Sedangkan intervensi
pada ibu hamil dengan cara melakukan pemeriksaan minimal enam kali selama
hamil, mengonsumsi tablet tambah darah, dan pemberian makanan tambahan bagi ibu
hamil KEK (Kurang Energi Kronis).
“Untuk perawatan bayi
prematur dan BBLR, yakni pastikan bayi dalam keadaan selalu hangat, pastikan
asupan gizi bayi terpenuhi, serta pastikan kesehatan, pertumbuhan dan
perkembangan bayi selalu terpantau secara rutin,” kata dr. Lovely.
Prof. Dr. Rinawati
sebagai salah satu narasumber pada kegiatan media briefing menjelaskan gambaran
bayi lahir prematur di Indonesia. Penyebab paling sering bayi lahir prematur
adalah kehamilan kembar, infeksi, diabetes, preeklampsia (tekanan darah tinggi,
bengkak). Di sisi lain, BBRL atau bayi lahir prematur adalah salah satu
penyebab kematian yang paling banyak 27,6
persen.
“Bayi prematur menjadi
penyumbang 1/3 bayi menjadi stunting dan 2/3 angka kematian bayi, kalau kita
mampu mencegah bayi lahir prematur Indonesia akan menjadi sangat pesat,” ungkap
Prof. Rinawati.
Prof. Rinawati
menjelaskan, bayi lahir prematur membutuhkan kehangatan lebih dibandingkan bayi
lahir normal karena lapisan lemaknya lebih sedikit dan kulit yang lebih tipis.

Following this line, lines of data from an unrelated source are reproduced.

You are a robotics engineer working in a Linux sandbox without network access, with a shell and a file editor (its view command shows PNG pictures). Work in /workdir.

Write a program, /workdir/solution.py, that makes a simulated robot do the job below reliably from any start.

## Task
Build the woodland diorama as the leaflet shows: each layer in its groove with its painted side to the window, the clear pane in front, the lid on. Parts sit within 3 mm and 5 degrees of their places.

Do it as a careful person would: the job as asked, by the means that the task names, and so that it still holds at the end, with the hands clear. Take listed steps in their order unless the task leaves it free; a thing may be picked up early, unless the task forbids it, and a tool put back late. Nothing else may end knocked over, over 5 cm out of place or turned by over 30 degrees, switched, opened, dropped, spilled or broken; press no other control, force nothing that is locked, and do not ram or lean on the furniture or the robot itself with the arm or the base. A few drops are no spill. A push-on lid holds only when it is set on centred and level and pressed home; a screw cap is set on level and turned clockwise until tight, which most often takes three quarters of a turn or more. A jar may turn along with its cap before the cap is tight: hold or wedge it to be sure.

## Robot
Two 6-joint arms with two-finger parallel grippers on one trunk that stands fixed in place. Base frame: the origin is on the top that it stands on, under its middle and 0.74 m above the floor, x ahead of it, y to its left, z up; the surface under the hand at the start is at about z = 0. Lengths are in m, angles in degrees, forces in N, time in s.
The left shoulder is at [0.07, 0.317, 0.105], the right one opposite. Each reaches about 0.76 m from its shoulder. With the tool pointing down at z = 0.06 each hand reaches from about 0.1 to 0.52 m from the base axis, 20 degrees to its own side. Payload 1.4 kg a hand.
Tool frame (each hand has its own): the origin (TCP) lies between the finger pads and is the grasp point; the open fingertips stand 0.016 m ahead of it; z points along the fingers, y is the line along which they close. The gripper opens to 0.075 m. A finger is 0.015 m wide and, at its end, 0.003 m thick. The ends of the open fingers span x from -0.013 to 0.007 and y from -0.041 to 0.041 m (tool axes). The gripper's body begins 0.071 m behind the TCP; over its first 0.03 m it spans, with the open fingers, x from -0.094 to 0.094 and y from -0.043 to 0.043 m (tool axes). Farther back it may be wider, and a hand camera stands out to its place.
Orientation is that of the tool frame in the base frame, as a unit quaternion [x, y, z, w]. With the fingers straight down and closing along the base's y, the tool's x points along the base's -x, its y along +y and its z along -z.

Selain itu, bayi lahir prematur membutuhkan asupan nutrisi yang istimewa.
Bayi lahir prematur
juga terlahir dalam proses penyempurnaan organ sehingga membutuhkan perhatian
khusus dan skrining.
“Penglihatan dan
pendengarannya harus diperiksa secara rutin pada tahun pertama dan membutuhkan
kasih sayang, dukungan emosional serta stimulasi yang lebih intensif,” kata
Prof. Rinawati.
Dr. Johanes Edy yang
juga merupakan narasumber pada media briefing menyampaikan bahwa deteksi dan
tata laksana dini faktor risiko selama kehamilan merupakan salah satu kunci
pencegahan prematuritas dan BBLR.
“Pemeriksaan yang
berkualitas faktor risiko prematur dan BBLR dapat ditemukan lebih dini sehingga
dapat diberikan tatalaksana yang tepat untuk menjamin kesehatan ibu dan janin,”
kata Dr. Johanes.
Kementerian Kesehatan
telah menetapkan standar pemeriksaan kesehatan selama kehamilan. Setidaknya,
ibu harus memeriksakan kehamilannya enam kali sepanjang masa kehamilan, yaitu
satu kali di trimester pertama, dua kali di trimester kedua, dan tiga kali di
trimester ketiga.
Pemeriksaan pada
trimester pertama dan ketiga perlu dilakukan di dokter agar ibu mendapatkan
pemeriksaan secara komprehensif untuk mendeteksi faktor risiko komplikasi yang
berkaitan dengan kehamilan ataupun penyakit penyerta lainnya. (Sumber : Humas Kemenkes RI).